Case ID: conn_119/html/0694-01.html
Source: Caselaw Access Project
Author: {"author": "Per Curiam.", "license": "Public Domain", "url": "https://static.case.law/"}
Date Created: 2024-08-24T03:29:51.129683

Stasio Morowski vs. The Malleable Iron Fittings Company et al.
    Maltbie, C. J., Haines, Hinman, Banks and Avery, Js.
    Argued October 4th
    —decided November 8th, 1934.
    
      Samuel M. Silver, with whom, on the brief, were David M. Rickman and Albert W. Ginsberg, for the appellant (plaintiff).
    
      Harold K. Watrous, with whom, on the brief, was Daniel G. Campion, for the appellees (defendants).
   Per Curiam.

The claim of the plaintiff in this case before the compensation commissioner was that the decedent received in the course of his employment a blow in the posterial region of the ninth and tenth ribs, and that his death from broncho-pneumonia was proximately caused by this blow.
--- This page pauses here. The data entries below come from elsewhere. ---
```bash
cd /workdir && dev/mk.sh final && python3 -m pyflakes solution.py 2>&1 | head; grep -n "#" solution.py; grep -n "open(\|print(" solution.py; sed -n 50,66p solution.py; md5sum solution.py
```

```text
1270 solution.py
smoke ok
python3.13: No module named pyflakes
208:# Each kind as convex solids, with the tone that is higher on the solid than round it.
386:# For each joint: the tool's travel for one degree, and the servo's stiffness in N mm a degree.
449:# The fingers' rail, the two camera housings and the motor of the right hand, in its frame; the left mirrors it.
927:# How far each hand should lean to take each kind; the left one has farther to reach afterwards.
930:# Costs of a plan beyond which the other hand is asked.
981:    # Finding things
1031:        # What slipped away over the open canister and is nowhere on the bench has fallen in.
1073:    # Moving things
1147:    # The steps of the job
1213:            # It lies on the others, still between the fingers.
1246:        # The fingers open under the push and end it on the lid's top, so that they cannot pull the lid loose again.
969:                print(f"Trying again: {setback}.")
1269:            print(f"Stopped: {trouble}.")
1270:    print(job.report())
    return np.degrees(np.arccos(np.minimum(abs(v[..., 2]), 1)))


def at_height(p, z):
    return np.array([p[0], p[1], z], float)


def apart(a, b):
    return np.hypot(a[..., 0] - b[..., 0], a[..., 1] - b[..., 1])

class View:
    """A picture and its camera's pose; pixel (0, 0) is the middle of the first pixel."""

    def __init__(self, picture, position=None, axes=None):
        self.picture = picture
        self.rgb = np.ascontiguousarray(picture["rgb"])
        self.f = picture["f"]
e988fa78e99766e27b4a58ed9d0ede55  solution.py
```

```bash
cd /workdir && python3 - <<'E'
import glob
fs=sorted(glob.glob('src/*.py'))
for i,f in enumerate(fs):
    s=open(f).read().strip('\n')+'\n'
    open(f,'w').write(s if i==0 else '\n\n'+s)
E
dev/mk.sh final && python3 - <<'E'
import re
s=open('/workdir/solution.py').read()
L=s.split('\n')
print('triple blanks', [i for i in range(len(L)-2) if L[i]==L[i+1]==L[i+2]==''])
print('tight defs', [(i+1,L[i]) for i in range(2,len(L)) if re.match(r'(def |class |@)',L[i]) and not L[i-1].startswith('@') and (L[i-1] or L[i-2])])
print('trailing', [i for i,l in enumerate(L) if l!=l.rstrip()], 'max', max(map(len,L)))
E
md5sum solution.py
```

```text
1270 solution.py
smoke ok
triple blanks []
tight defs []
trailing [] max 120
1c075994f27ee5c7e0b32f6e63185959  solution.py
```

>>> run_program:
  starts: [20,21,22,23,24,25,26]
The commissioner refused to find that either of these facts was proven. Even if the plaintiff is entitled to have the finding corrected so as to state that such a blow as that claimed was received by the decedent, whether it proximately caused the pneumonia from which he died was an issue upon which the medical testimony was in decided conflict. The question was, therefore, one of fact for the commissioner to decide and the trial court was correct in dismissing the appeal. Tippman v. State, 119 Conn. 1, 4, 174 Atl. 296.

There is no error.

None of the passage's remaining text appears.